Mathematical Explanations to Laws in the Book, Capital in the Twenty-First Century

2015/08/09

Simplicity is the best. When a theory or mathematical model gets too complex, on one hand, It becomes hard to reason about it, on the other hand, sometimes the theory is only tuned for a special case, which sacrifices generality. Laws of capitalism in the book, Capital in the Twenty-First Century, are good examples of simplicity. They are simple yet powerful. They can be the basic building blocks to think about macroeconomics.

First law links the capital stock to the flow of income from capital (p. 52)

\[\begin{equation} \alpha = \gamma \times \beta \end{equation}\]

Where $\alpha$ is the capital’s share in the national income, $\gamma$ is the rate of return on the capital, and $\beta$ is capital/income ratio.

(1) is easy to derive. It follows immediately from the definition of each terms. Let $c$ denote capital, and $i$ denote national income, then

\[\begin{align*} \gamma \times \beta &= \gamma \times \frac{c}{i} \\ &= \frac{\gamma \times c}{i} \\ &= \alpha \end{align*}\]

The second law relates the capital/income ratio $\beta$ to saving rate and growth rate (p. 166)

\[\begin{equation} \beta = \frac{s}{g} \end{equation}\]

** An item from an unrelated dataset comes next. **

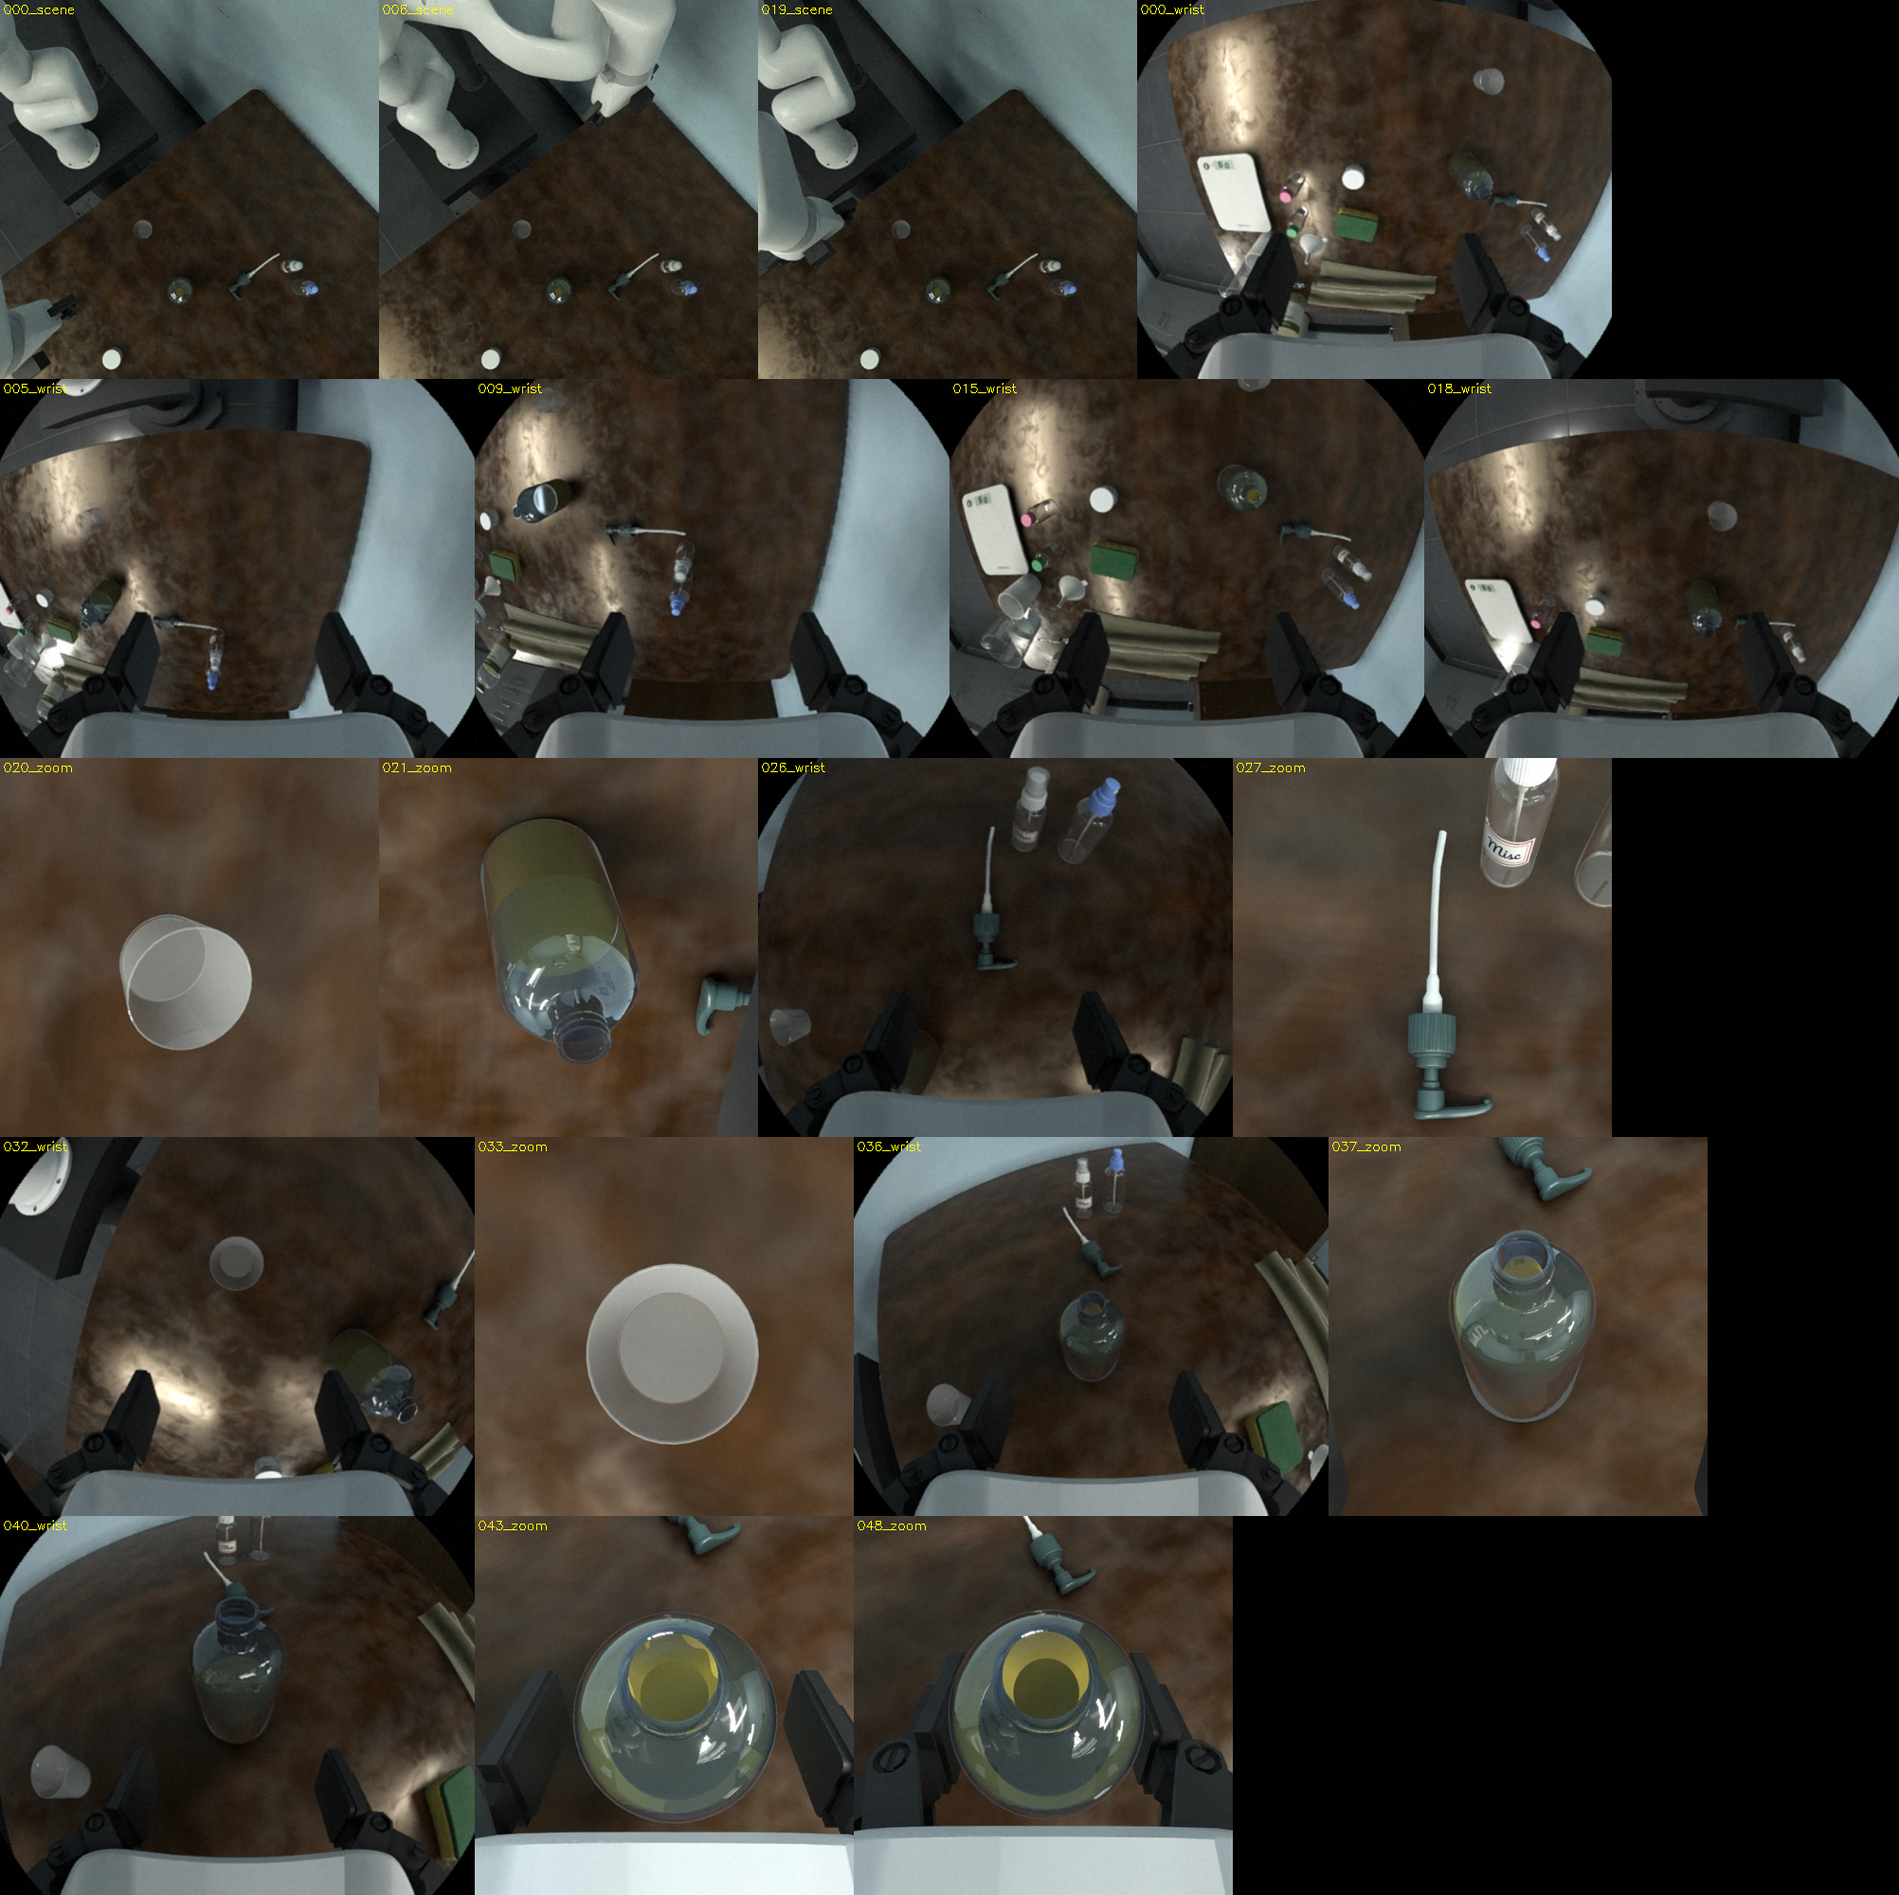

where $s$ is saving rate and $g$ is growth rate of the national income.

(2) is says that in long run, capital/income will be equal to saving rate divided by growth of nation income. The derivation of (2) is less straight forward than that of (1). To derive it, let’s imagine there is a initial capital at a year $t_0$, which is denoted by $c_0$. Let $i_t$ denote national income after $t$ years starting from $t_0$. Then after $n$ years, the capital/income will be

\[\begin{align} \beta(n) &= \frac{c_0+i_0s+i_1s+\cdots+i_ns}{i_0(1+g)^n} \nonumber \\ &= \frac{c_0+i_0s+i_0(1+g)^1s+\cdots+i_0(1+g)^ns}{i_0(1+g)^n} \nonumber \\ &= \frac{c_0}{i_0(1+g)^n} + s(1+\frac{1}{1+g}+\frac{1}{(1+g)^2}+\cdots+\frac{1}{(1+g)^n}) \end{align}\]

In long run, $\beta$ will approach $s/g$. Formally, by Taylor series

\[\begin{align*} \lim_{n \to \infty} \beta(n) &= \cancelto{0}{\frac{c_0}{i_0(1+g)^n}} + s\cancelto{\frac{1}{g}}{(1+\frac{1}{1+g}+\frac{1}{(1+g)^2}+\cdots+\frac{1}{(1+g)^n}) }\require{cancel}\\ &= \frac{s}{g} \end{align*}\]

From the derivation, we can see there are many implicit assumptions for the second law. For example, mathematically $g$ must be greater than 0. There are also economical assumptions, such as $g$ and $s$ is fixed over time, and past capital won’t grow itself. However, if this equation is for analyzing past period, these assumptions are okay to assume. You can think of $g$ and $s$ as the “average” of the past, and they can convey something about the reality. Refer to the book for more details discuss about the law and the reality.